Cooking from traditional recipes handed down over generations, using locally grown and sourced ingredients – plus the families own olive oil – the seasonal offerings have been influenced by the Andalusian surroundings and generations of family history.

Lourdes has always had a soft spot for breakfasts – freshly squeezed orange juice, local breads and pastries, meats and cheeses, and eggs courtesy of the six hens kept next to the vegetable garden. Served with tea and coffee either in the dining room or on the terrace, there’s no better way to start the day.

And with breakfast served and guests embarking on their excursions for the day, Lourdes and Isabel turn their attention to lunch and supper.

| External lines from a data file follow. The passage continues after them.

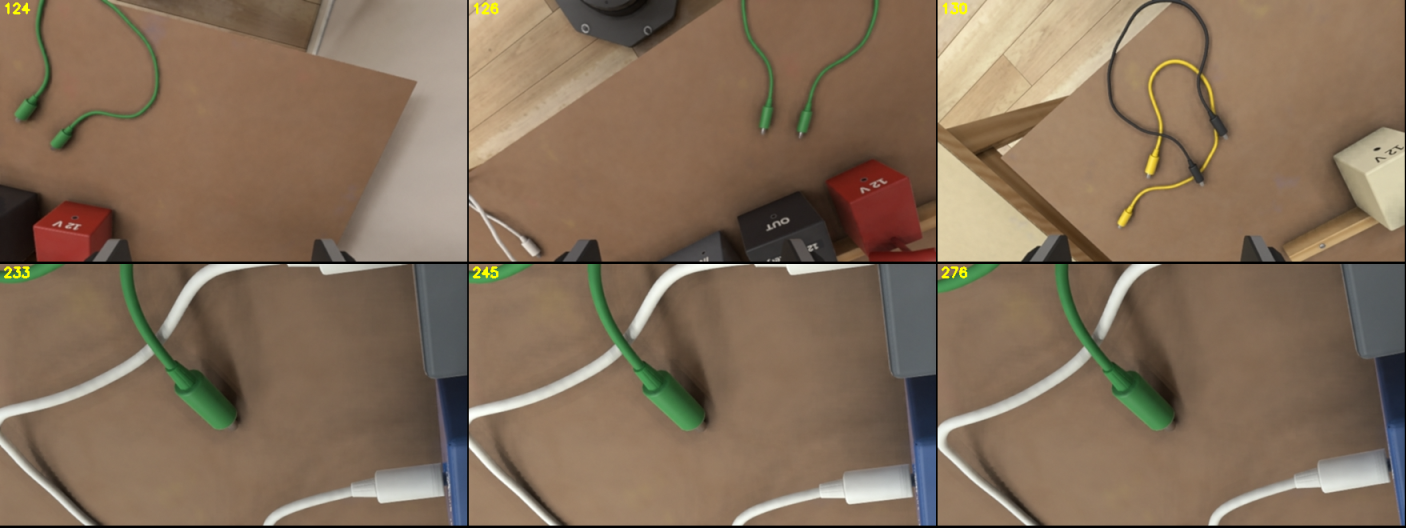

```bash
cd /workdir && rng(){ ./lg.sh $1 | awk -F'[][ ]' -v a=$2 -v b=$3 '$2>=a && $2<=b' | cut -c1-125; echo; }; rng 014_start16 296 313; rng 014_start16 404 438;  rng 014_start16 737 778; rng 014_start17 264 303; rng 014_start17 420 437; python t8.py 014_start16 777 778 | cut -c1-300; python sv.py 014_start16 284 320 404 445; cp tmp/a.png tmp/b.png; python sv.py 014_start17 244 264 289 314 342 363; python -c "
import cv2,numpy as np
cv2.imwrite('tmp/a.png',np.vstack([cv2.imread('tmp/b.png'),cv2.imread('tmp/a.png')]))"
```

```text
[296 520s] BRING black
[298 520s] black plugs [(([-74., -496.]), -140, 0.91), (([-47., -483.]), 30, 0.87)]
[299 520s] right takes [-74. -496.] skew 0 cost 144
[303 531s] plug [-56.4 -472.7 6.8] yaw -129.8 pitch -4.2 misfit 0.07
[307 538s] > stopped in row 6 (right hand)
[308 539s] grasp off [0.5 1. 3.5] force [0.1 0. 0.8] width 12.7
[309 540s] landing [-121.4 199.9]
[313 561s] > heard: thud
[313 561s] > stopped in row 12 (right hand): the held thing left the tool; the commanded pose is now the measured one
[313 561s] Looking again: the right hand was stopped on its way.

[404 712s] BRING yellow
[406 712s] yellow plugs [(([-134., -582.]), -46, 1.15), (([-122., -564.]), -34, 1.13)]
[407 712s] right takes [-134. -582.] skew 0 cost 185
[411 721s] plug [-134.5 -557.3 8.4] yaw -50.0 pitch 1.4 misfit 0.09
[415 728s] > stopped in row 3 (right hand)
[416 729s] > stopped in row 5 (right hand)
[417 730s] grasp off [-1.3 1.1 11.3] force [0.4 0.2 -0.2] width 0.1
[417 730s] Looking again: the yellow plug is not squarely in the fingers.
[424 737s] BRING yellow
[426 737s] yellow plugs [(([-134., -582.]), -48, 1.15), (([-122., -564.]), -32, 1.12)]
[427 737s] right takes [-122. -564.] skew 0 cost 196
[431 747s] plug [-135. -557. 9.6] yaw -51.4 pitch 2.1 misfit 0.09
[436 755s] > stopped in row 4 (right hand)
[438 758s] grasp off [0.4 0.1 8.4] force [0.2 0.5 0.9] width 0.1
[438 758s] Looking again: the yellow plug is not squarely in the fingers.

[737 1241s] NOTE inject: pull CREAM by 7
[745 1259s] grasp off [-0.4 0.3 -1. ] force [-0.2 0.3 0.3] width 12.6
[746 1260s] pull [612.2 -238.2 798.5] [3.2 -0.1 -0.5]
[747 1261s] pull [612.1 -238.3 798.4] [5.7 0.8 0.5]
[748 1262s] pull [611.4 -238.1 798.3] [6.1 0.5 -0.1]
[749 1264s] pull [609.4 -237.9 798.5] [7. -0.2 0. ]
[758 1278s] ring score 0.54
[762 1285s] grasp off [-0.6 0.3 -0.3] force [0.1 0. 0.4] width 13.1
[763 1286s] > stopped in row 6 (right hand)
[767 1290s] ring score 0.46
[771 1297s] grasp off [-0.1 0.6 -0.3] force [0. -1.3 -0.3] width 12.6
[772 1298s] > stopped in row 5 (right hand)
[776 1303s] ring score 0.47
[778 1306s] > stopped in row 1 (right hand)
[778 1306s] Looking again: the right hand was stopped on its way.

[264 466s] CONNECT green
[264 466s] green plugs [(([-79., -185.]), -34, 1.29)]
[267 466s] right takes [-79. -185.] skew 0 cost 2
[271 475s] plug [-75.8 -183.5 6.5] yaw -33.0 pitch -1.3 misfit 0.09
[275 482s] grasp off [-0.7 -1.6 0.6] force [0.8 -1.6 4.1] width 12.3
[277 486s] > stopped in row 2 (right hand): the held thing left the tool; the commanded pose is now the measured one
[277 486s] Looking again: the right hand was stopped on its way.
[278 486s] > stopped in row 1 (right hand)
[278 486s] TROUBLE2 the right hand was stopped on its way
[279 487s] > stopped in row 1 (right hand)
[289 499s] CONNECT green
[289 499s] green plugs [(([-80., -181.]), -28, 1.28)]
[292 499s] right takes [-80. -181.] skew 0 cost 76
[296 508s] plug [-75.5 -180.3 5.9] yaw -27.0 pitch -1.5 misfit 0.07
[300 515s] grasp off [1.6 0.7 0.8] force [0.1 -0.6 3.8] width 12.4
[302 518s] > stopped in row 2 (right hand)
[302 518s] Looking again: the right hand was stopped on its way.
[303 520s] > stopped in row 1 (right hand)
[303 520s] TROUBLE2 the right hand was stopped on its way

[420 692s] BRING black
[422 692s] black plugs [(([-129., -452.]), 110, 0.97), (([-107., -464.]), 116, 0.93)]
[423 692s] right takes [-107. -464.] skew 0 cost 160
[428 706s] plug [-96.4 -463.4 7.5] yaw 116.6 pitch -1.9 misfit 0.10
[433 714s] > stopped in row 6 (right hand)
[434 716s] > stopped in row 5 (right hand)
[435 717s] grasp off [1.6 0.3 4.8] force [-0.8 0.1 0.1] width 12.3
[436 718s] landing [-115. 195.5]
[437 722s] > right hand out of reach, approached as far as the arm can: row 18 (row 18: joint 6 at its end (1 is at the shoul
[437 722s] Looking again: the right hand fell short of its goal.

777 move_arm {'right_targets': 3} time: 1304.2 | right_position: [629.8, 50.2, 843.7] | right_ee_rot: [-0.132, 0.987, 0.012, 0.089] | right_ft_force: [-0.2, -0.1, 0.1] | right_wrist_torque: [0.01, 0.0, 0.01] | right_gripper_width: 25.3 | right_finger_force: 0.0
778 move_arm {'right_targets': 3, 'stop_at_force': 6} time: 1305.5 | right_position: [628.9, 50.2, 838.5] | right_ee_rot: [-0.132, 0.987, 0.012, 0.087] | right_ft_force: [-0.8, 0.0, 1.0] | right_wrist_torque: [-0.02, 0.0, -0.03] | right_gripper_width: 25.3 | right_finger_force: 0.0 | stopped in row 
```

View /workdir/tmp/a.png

As with any home – for that is what Kukutana is – the meals served are an integral part of the day, and of the experience the guests will enjoy here.

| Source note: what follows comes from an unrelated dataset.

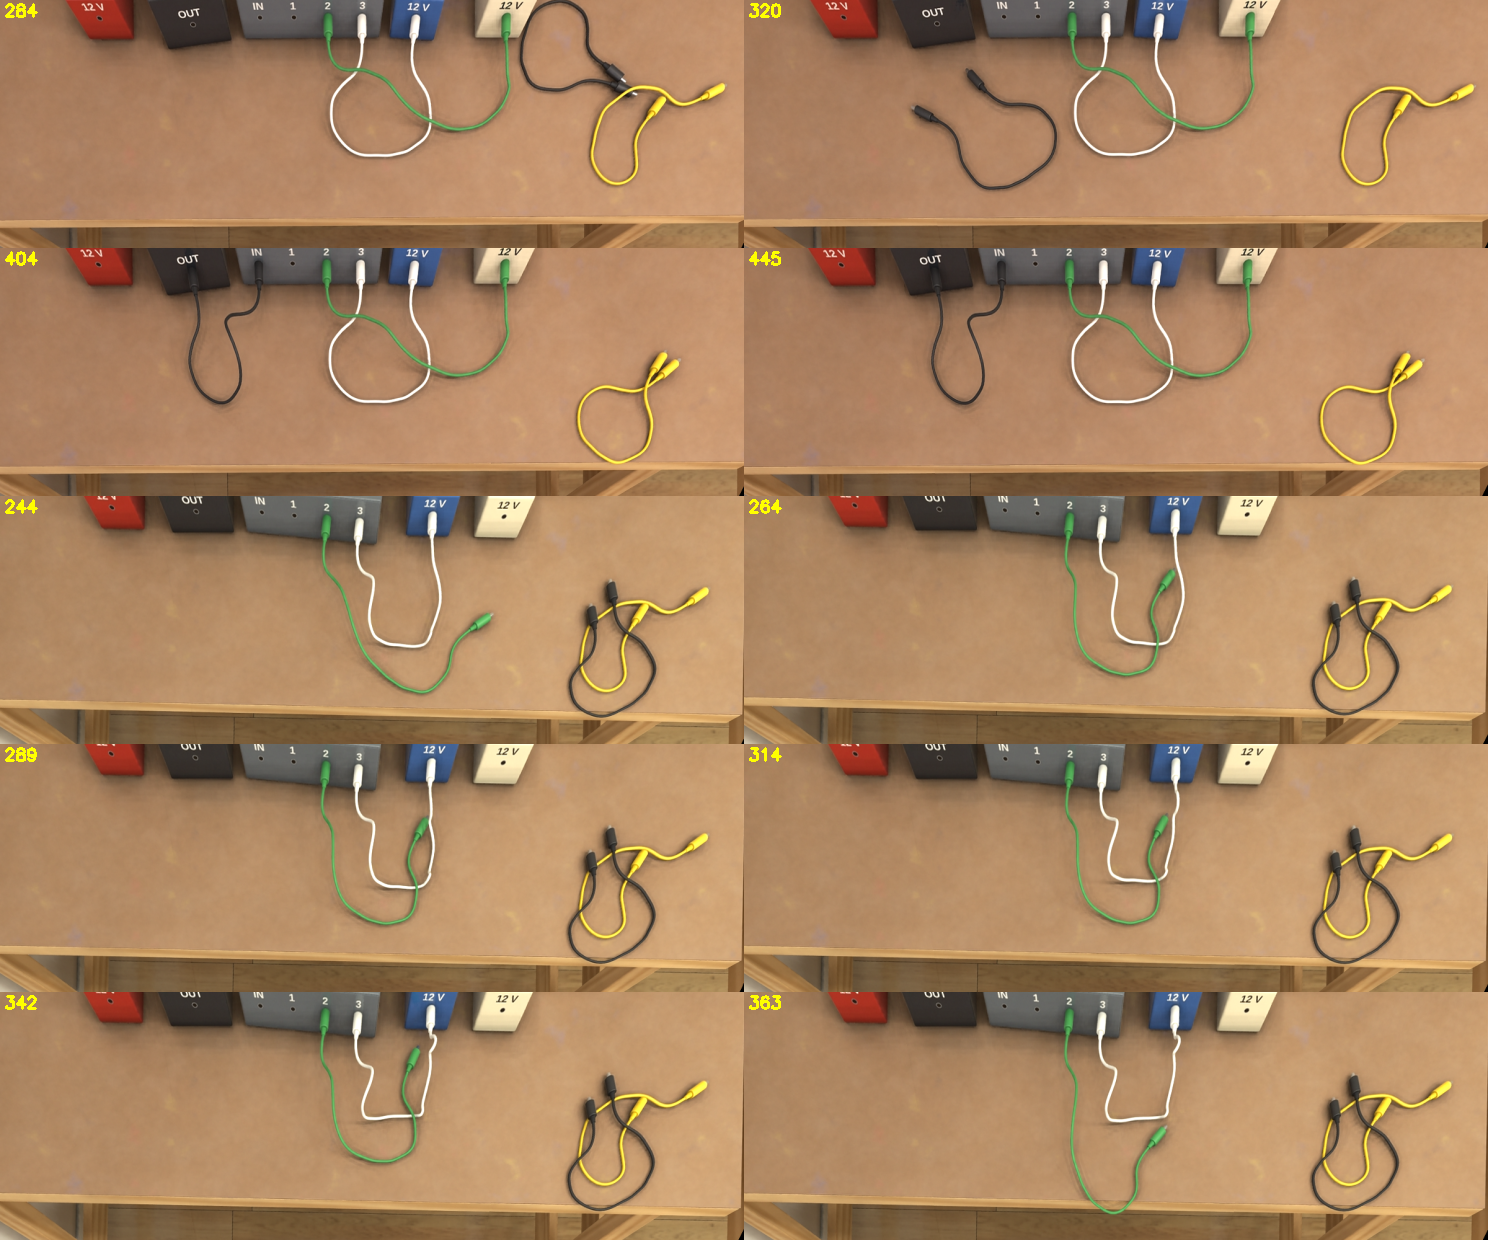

“At Kukutana, an important part of the ‘encounter’ is in the gastronomy”, explains Lourdes as she talks about the cooking and what has inspired her. “Our cooking is traditional, using recipes we have learnt as a family, inspired by friends, our experiences and our travels”.

The key, as is so often the case, is the fresh ingredients and seasonal produce, such as the sun-ripened fruits and locally grown vegetables that adorn every meal.

The warm Spanish climate and fertile soil produces excellent seasonal vegetables, always put to good use by Lourdes and Isabel. Tomatoes, peppers, courgettes and aubergine are abundant in the summer months, perfect for salads, soups and sauces. As the temperature drops, leeks, onions, artichokes, and cauliflower are ready in the winter. A particular favourite of Lourdes’ is a baked vegetable pie, whilst pumpkin soup is a warming winter option and the onion soup a local favourite. 

Much of the produce is grown on site in Kukutana’s vegetable gardens, tended to by the gardeners and overseen, of course, by Lourdes. 

“But there is also a special ingredient, the secret to all my recipes,” she admits, referring to the Llorente olive oil produced by the family. ‘The extra virgin olive oil is fantastically distinct, rich and full of family memories – we use it as a base for a huge number of our dishes”.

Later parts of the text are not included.